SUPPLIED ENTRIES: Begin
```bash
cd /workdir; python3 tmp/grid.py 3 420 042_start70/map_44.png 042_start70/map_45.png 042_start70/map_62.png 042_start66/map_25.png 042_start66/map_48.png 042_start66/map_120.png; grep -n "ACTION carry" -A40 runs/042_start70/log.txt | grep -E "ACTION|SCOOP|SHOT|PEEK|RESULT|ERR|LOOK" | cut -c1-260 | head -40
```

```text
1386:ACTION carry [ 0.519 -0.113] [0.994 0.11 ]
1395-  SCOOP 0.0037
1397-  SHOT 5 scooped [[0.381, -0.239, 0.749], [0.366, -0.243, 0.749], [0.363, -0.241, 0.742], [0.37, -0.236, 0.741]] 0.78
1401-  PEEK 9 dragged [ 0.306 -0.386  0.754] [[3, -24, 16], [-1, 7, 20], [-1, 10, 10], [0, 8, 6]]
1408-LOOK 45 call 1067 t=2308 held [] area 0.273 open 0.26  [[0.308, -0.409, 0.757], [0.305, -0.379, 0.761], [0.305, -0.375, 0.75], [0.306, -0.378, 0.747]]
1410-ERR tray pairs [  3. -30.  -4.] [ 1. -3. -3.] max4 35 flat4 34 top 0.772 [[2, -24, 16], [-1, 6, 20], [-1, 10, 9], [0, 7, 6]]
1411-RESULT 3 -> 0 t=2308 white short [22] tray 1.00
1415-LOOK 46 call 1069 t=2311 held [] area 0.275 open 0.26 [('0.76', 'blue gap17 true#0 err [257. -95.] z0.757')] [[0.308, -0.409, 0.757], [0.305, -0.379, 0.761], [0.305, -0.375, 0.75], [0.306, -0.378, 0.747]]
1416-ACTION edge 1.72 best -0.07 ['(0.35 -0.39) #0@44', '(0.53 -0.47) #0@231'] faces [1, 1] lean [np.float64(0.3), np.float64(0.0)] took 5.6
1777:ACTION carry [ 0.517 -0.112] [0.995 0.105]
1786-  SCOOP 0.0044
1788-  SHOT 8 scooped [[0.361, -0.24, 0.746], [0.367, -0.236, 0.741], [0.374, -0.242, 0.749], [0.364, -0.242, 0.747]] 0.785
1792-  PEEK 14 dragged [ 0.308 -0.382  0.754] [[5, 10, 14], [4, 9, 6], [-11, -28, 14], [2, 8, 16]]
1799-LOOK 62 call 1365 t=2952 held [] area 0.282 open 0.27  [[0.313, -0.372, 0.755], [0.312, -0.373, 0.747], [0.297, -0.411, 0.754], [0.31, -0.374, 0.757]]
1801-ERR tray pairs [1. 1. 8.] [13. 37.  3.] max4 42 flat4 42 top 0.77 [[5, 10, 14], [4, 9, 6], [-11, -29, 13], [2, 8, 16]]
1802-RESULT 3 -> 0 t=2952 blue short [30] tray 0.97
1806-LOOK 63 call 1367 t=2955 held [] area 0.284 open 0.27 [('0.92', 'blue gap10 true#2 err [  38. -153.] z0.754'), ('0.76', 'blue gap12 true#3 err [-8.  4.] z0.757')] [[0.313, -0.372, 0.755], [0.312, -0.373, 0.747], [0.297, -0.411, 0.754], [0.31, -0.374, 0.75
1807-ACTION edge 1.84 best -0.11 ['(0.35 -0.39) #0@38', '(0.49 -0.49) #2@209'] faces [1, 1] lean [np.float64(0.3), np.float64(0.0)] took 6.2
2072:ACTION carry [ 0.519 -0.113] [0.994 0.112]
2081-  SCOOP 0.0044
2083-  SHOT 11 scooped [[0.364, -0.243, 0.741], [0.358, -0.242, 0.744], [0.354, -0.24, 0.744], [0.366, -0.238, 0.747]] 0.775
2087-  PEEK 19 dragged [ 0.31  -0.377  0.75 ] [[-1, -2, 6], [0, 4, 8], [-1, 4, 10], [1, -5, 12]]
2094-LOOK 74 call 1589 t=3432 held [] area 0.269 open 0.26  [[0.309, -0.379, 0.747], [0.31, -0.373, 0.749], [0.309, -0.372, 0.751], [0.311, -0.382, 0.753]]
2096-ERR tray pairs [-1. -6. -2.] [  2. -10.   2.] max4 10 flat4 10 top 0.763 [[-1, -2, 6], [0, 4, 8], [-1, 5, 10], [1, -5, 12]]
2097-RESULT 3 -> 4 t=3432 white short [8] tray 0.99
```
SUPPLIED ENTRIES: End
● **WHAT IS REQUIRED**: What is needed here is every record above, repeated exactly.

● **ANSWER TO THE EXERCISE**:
```bash
cd /workdir; python3 tmp/grid.py 3 420 042_start70/map_44.png 042_start70/map_45.png 042_start70/map_62.png 042_start66/map_25.png 042_start66/map_48.png 042_start66/map_120.png; grep -n "ACTION carry" -A40 runs/042_start70/log.txt | grep -E "ACTION|SCOOP|SHOT|PEEK|RESULT|ERR|LOOK" | cut -c1-260 | head -40
```

```text
1386:ACTION carry [ 0.519 -0.113] [0.994 0.11 ]
1395-  SCOOP 0.0037
1397-  SHOT 5 scooped [[0.381, -0.239, 0.749], [0.366, -0.243, 0.749], [0.363, -0.241, 0.742], [0.37, -0.236, 0.741]] 0.78
1401-  PEEK 9 dragged [ 0.306 -0.386  0.754] [[3, -24, 16], [-1, 7, 20], [-1, 10, 10], [0, 8, 6]]
1408-LOOK 45 call 1067 t=2308 held [] area 0.273 open 0.26  [[0.308, -0.409, 0.757], [0.305, -0.379, 0.761], [0.305, -0.375, 0.75], [0.306, -0.378, 0.747]]
1410-ERR tray pairs [  3. -30.  -4.] [ 1. -3. -3.] max4 35 flat4 34 top 0.772 [[2, -24, 16], [-1, 6, 20], [-1, 10, 9], [0, 7, 6]]
1411-RESULT 3 -> 0 t=2308 white short [22] tray 1.00
1415-LOOK 46 call 1069 t=2311 held [] area 0.275 open 0.26 [('0.76', 'blue gap17 true#0 err [257. -95.] z0.757')] [[0.308, -0.409, 0.757], [0.305, -0.379, 0.761], [0.305, -0.375, 0.75], [0.306, -0.378, 0.747]]
1416-ACTION edge 1.72 best -0.07 ['(0.35 -0.39) #0@44', '(0.53 -0.47) #0@231'] faces [1, 1] lean [np.float64(0.3), np.float64(0.0)] took 5.6
1777:ACTION carry [ 0.517 -0.112] [0.995 0.105]
1786-  SCOOP 0.0044
1788-  SHOT 8 scooped [[0.361, -0.24, 0.746], [0.367, -0.236, 0.741], [0.374, -0.242, 0.749], [0.364, -0.242, 0.747]] 0.785
1792-  PEEK 14 dragged [ 0.308 -0.382  0.754] [[5, 10, 14], [4, 9, 6], [-11, -28, 14], [2, 8, 16]]
1799-LOOK 62 call 1365 t=2952 held [] area 0.282 open 0.27  [[0.313, -0.372, 0.755], [0.312, -0.373, 0.747], [0.297, -0.411, 0.754], [0.31, -0.374, 0.757]]
1801-ERR tray pairs [1. 1. 8.] [13. 37.  3.] max4 42 flat4 42 top 0.77 [[5, 10, 14], [4, 9, 6], [-11, -29, 13], [2, 8, 16]]
1802-RESULT 3 -> 0 t=2952 blue short [30] tray 0.97
1806-LOOK 63 call 1367 t=2955 held [] area 0.284 open 0.27 [('0.92', 'blue gap10 true#2 err [  38. -153.] z0.754'), ('0.76', 'blue gap12 true#3 err [-8.  4.] z0.757')] [[0.313, -0.372, 0.755], [0.312, -0.373, 0.747], [0.297, -0.411, 0.754], [0.31, -0.374, 0.75
1807-ACTION edge 1.84 best -0.11 ['(0.35 -0.39) #0@38', '(0.49 -0.49) #2@209'] faces [1, 1] lean [np.float64(0.3), np.float64(0.0)] took 6.2
2072:ACTION carry [ 0.519 -0.113] [0.994 0.112]
2081-  SCOOP 0.0044
2083-  SHOT 11 scooped [[0.364, -0.243, 0.741], [0.358, -0.242, 0.744], [0.354, -0.24, 0.744], [0.366, -0.238, 0.747]] 0.775
2087-  PEEK 19 dragged [ 0.31  -0.377  0.75 ] [[-1, -2, 6], [0, 4, 8], [-1, 4, 10], [1, -5, 12]]
2094-LOOK 74 call 1589 t=3432 held [] area 0.269 open 0.26  [[0.309, -0.379, 0.747], [0.31, -0.373, 0.749], [0.309, -0.372, 0.751], [0.311, -0.382, 0.753]]
2096-ERR tray pairs [-1. -6. -2.] [  2. -10.   2.] max4 10 flat4 10 top 0.763 [[-1, -2, 6], [0, 4, 8], [-1, 5, 10], [1, -5, 12]]
2097-RESULT 3 -> 4 t=3432 white short [8] tray 0.99
```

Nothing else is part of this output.